Memadukan keindahan alam yang memukau dan tantangan pemacu adrenalin, Bukit Tunggangan resmi menjelma sebagai wahana wisata pendakian sekaligus arena olahraga paralayang yang memikat.
Bagi para pencinta petualang, jalur pendakian menuju puncak menyuguhkan tantangan yang memanjakan mata. Sepanjang perjalanan, deretan pepohonan hijau yang rindang dan udara pedesaan yang asri menjadi teman setia.

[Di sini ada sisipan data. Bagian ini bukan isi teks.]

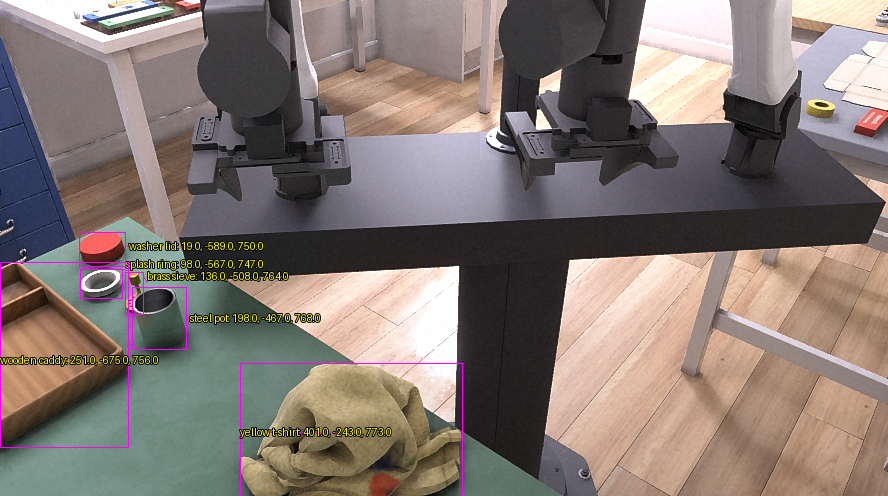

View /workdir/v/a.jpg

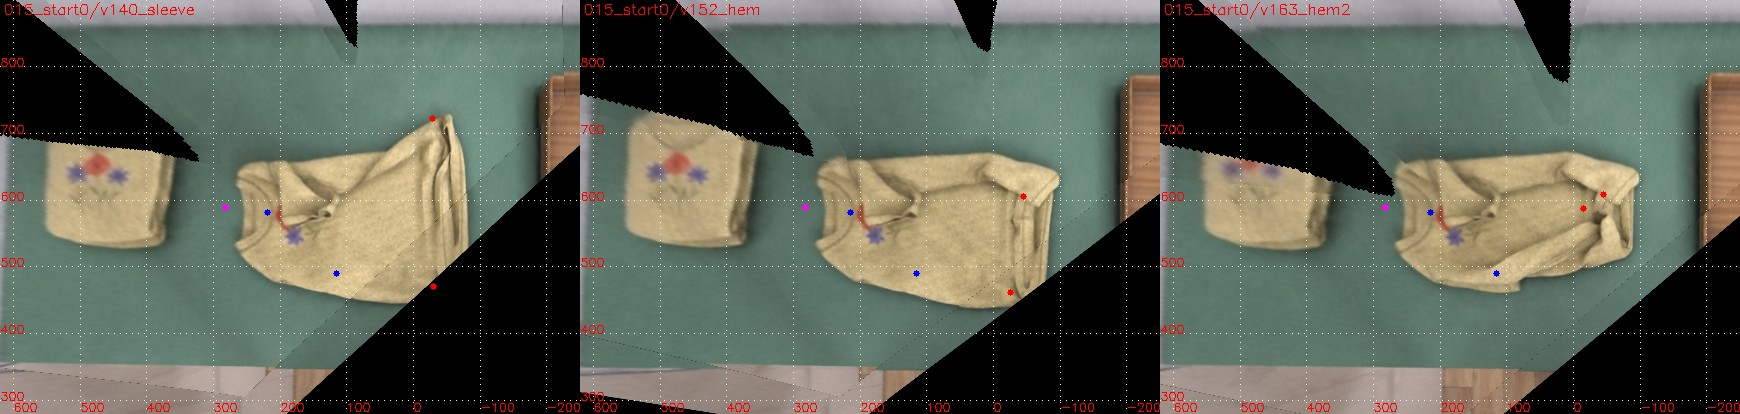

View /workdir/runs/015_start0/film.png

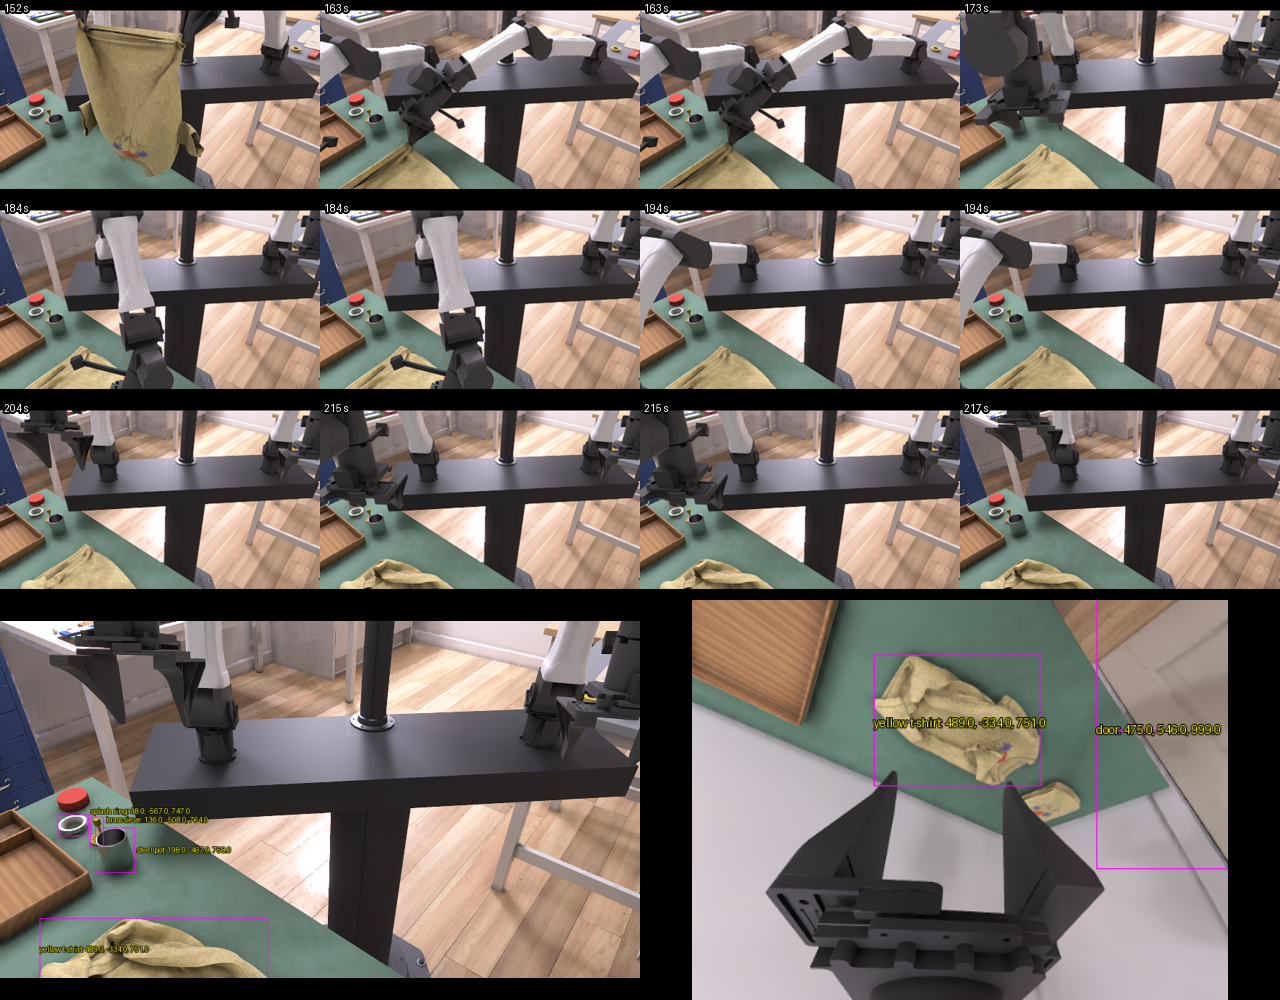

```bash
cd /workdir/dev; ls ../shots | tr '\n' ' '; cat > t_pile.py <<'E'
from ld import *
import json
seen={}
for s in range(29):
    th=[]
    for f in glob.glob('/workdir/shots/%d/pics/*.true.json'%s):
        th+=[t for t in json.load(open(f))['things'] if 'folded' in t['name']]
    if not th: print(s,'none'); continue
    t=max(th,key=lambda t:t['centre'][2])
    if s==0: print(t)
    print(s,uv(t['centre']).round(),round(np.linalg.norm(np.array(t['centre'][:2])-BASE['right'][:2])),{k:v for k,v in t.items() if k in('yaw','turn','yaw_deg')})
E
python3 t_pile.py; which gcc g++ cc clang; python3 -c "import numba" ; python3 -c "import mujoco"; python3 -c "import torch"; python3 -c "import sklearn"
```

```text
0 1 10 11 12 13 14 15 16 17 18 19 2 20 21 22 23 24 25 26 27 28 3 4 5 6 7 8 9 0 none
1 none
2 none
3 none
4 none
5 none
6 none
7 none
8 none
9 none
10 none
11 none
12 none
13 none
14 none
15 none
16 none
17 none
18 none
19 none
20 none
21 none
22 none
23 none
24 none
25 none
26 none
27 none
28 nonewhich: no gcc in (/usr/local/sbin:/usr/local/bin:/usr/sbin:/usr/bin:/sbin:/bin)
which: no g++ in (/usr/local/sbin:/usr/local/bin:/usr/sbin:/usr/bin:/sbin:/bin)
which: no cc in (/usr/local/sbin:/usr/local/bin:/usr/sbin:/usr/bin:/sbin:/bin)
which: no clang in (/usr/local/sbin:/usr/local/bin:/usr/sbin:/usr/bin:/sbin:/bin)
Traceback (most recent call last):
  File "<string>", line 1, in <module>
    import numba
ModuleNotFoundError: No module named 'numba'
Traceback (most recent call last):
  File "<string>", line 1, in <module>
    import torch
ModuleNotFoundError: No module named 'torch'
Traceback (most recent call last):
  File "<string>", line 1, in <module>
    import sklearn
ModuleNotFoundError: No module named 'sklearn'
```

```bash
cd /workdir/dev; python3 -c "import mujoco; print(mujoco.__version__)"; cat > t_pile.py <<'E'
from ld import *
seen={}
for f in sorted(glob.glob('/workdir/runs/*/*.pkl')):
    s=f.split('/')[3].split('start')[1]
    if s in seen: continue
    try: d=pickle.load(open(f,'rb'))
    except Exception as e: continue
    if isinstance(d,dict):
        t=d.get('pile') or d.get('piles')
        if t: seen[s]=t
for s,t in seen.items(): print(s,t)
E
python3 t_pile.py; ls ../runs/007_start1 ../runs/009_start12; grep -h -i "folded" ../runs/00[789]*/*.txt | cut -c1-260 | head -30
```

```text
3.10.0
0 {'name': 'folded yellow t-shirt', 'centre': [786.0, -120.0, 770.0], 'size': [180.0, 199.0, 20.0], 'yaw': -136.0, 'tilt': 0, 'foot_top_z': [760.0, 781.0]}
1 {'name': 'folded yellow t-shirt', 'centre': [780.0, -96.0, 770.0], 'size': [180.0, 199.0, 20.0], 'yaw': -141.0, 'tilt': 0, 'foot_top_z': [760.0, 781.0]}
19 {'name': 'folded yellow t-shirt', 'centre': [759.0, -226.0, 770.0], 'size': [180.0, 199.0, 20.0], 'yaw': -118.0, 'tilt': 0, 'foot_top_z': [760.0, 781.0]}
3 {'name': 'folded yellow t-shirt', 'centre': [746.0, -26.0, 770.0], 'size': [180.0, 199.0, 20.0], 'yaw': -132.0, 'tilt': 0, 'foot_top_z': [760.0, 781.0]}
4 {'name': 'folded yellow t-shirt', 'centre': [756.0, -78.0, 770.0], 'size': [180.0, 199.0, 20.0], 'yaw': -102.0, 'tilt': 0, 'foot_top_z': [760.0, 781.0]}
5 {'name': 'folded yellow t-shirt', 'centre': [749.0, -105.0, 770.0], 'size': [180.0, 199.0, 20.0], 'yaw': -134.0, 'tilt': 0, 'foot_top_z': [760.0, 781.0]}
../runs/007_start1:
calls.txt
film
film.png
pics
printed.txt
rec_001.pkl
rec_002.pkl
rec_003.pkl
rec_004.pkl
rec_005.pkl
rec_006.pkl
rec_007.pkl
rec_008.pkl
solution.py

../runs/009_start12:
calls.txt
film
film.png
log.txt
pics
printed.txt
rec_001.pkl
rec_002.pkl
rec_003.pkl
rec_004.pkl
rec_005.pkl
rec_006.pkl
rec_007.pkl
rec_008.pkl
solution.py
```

Sesampainya di puncak, kelelahan seolah terbayar tuntas. Dari ketinggian, hamparan pemandangan hijau kawasan Trenggalek membentang luas, menghadirkan sudut pandang panoramik yang luar biasa.
Baca Juga: Wisata Jawa Timur: 15 Destinasi Paling Favorit yang Wajib Dikunjungi, Nomor 7 dan 11 Bikin Takjub
Namun, daya tarik utama Bukit Tunggangan tak berhenti di situ. Angin termal yang stabil di area puncak menjadikannya lokasi yang sangat ideal untuk olahraga ekstrem paralayang.
Ketika parasut mulai mengembang dan kaki melayang meninggalkan bumi, sensasi bebas bagaikan burung terbang melintasi lembah langsung terasa. Pemandangan hamparan sawah yang membiru dari kejauhan menambah keindahan momen saat mengudara.
Kepala Desa Kendalrejo, Bero menegaskan, potensi besar Bukit Tunggangan ini terus dioptimalkan demi mendongkrak perekonomian lokal dan mengenalkan potensi desanya ke tingkat yang lebih luas.
"Kami melihat Bukit Tunggangan ini punya daya pikat yang luar biasa. Tidak hanya cocok untuk pendaki lokal yang ingin menikmati sunrise atau sunset, tetapi juga sangat potensial untuk dijadikan spot resmi olahraga paralayang," ujar Kades Kendalrejo, Bero.
Baca Juga: Wisata Dieng 2 Hari: Itinerary Lengkap Jelajahi Negeri di Atas Awan, Dijamin Liburan Makin Maksimal
Bero menambahkan, pihak pemerintah desa kini tengah gencar melakukan berbagai pembenahan. Mulai dari perbaikan akses jalan menuju titik kumpul, penyediaan sarana keselamatan bagi pendaki, hingga penataan area pendaratan (landing zone) untuk para atlet maupun wisatawan yang mencoba penerbangan tandem paralayang.
"Kami terus berkoordinasi dengan berbagai pihak, termasuk komunitas paralayang dan dinas terkait, agar standar keamanannya terpenuhi. Harapan kami, keberadaan wahana ini bisa memutar roda perekonomian warga Desa Kendalrejo, baik melalui UMKM, pengelolaan parkir, hingga jasa pemandu," lanjut Bero optimistis.
Kini, Bukit Tunggangan tak sekadar menjadi tempat singgah, tetapi lambang kebangkitan wisata berbasis alam di Kecamatan Durenan. Baik bagi pendaki pencari ketenangan atau pemberani pencari sensasi melayang di udara, Bukit Tunggangan siap menyambut dengan sejuta pesonanya.(gun/c1/din)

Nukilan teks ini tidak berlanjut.